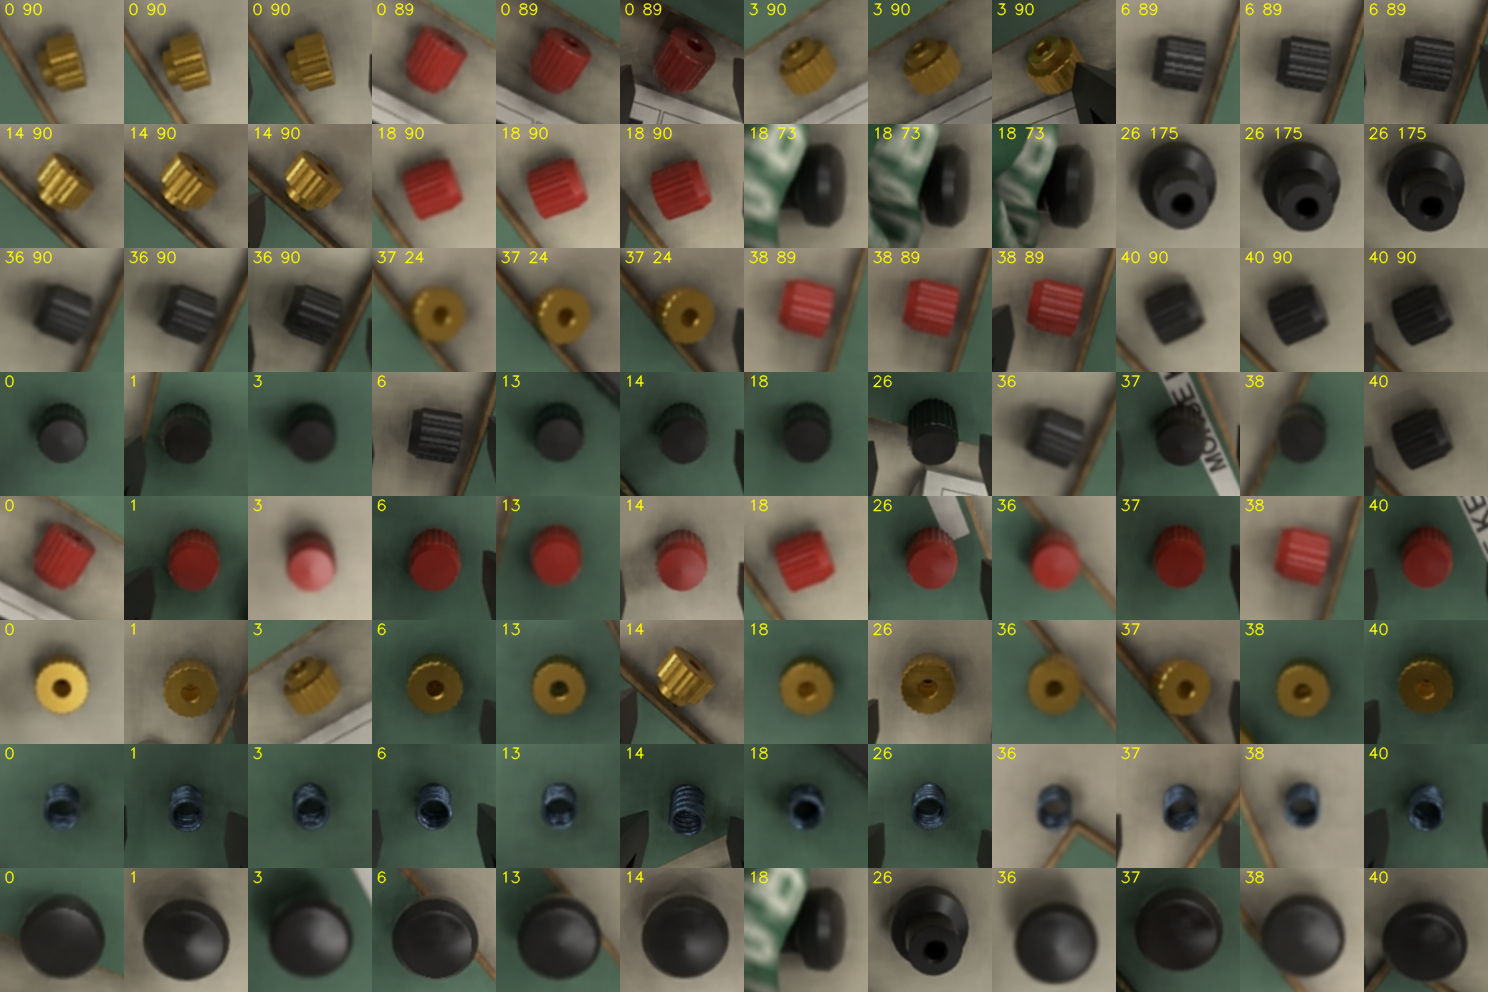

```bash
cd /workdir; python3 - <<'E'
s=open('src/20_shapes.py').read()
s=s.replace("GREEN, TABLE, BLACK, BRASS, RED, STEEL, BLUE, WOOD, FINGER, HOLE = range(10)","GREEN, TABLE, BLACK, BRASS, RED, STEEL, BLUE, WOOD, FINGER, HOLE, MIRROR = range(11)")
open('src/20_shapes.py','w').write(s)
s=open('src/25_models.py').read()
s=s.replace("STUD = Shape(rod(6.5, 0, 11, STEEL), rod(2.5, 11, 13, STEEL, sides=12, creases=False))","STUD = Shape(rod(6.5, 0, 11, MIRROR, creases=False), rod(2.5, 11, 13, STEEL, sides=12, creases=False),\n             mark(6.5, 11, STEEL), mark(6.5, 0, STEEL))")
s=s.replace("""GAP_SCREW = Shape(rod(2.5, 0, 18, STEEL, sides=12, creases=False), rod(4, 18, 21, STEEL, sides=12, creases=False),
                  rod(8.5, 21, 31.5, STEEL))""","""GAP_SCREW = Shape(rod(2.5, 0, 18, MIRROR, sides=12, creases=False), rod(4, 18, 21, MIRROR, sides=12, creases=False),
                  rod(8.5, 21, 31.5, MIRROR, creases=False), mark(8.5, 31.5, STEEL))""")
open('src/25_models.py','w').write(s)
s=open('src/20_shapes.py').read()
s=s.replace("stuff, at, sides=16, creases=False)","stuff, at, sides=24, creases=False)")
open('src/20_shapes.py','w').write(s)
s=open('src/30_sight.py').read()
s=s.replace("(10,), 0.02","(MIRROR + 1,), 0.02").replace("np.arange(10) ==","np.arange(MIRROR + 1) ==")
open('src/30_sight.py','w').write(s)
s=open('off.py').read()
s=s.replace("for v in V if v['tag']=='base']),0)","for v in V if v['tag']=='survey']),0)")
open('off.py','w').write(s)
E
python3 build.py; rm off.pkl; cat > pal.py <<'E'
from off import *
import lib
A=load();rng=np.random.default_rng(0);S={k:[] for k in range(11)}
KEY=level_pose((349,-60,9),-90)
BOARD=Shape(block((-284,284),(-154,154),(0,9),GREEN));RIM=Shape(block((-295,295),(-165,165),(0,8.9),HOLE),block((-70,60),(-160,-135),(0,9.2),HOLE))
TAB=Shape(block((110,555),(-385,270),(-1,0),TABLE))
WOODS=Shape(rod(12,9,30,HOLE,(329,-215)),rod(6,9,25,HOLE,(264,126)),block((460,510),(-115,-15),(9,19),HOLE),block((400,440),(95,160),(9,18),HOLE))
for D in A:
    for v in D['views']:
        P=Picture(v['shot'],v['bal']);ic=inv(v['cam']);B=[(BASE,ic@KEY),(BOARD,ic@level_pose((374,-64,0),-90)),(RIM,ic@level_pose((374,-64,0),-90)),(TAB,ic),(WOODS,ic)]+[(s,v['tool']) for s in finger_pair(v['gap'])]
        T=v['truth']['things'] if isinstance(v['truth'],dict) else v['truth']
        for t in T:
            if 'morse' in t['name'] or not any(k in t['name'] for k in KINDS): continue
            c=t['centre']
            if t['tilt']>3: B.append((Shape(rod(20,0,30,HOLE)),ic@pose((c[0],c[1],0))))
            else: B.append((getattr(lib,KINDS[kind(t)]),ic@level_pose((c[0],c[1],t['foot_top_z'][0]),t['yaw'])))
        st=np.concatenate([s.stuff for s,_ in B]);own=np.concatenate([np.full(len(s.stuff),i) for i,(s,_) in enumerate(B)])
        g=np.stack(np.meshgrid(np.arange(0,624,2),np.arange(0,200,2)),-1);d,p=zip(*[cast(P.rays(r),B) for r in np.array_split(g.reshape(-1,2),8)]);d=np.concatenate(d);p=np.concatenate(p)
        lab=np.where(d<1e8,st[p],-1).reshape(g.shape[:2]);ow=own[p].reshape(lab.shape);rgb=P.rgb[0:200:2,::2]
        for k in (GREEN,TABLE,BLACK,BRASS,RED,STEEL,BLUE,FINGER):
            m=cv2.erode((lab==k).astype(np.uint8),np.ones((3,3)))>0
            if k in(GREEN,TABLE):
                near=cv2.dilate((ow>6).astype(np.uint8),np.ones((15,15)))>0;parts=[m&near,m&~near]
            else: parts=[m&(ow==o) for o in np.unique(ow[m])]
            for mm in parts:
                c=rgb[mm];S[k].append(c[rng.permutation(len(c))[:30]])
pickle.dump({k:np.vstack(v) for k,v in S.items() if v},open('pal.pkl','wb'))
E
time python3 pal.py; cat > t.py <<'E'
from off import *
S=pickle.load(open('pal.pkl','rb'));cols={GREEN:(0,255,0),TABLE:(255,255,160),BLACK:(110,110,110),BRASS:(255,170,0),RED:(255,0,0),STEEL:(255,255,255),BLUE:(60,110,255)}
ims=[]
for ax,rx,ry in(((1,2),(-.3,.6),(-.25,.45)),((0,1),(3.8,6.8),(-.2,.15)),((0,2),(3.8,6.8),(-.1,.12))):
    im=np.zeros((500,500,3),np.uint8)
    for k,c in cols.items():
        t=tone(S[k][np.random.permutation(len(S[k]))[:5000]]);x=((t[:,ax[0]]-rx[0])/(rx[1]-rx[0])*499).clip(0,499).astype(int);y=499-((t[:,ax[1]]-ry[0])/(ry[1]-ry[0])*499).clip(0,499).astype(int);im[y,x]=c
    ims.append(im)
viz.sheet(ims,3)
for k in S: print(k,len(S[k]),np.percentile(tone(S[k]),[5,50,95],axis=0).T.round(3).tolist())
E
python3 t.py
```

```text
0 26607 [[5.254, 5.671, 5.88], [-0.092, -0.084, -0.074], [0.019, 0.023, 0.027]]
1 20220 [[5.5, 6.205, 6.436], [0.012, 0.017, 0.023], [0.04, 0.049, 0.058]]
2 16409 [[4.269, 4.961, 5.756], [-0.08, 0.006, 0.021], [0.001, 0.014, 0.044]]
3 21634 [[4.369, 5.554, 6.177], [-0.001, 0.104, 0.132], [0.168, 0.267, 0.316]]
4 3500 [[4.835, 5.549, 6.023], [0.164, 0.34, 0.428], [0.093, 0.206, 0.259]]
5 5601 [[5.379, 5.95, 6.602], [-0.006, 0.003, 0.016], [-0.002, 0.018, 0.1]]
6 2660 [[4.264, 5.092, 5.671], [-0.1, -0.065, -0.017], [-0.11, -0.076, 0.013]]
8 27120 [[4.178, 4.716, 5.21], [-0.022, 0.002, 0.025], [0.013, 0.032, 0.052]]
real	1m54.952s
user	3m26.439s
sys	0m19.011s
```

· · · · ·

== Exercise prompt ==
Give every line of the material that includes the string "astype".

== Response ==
            m=cv2.erode((lab==k).astype(np.uint8),np.ones((3,3)))>0
                near=cv2.dilate((ow>6).astype(np.uint8),np.ones((15,15)))>0;parts=[m&near,m&~near]
        t=tone(S[k][np.random.permutation(len(S[k]))[:5000]]);x=((t[:,ax[0]]-rx[0])/(rx[1]-rx[0])*499).clip(0,499).astype(int);y=499-((t[:,ax[1]]-ry[0])/(ry[1]-ry[0])*499).clip(0,499).astype(int);im[y,x]=c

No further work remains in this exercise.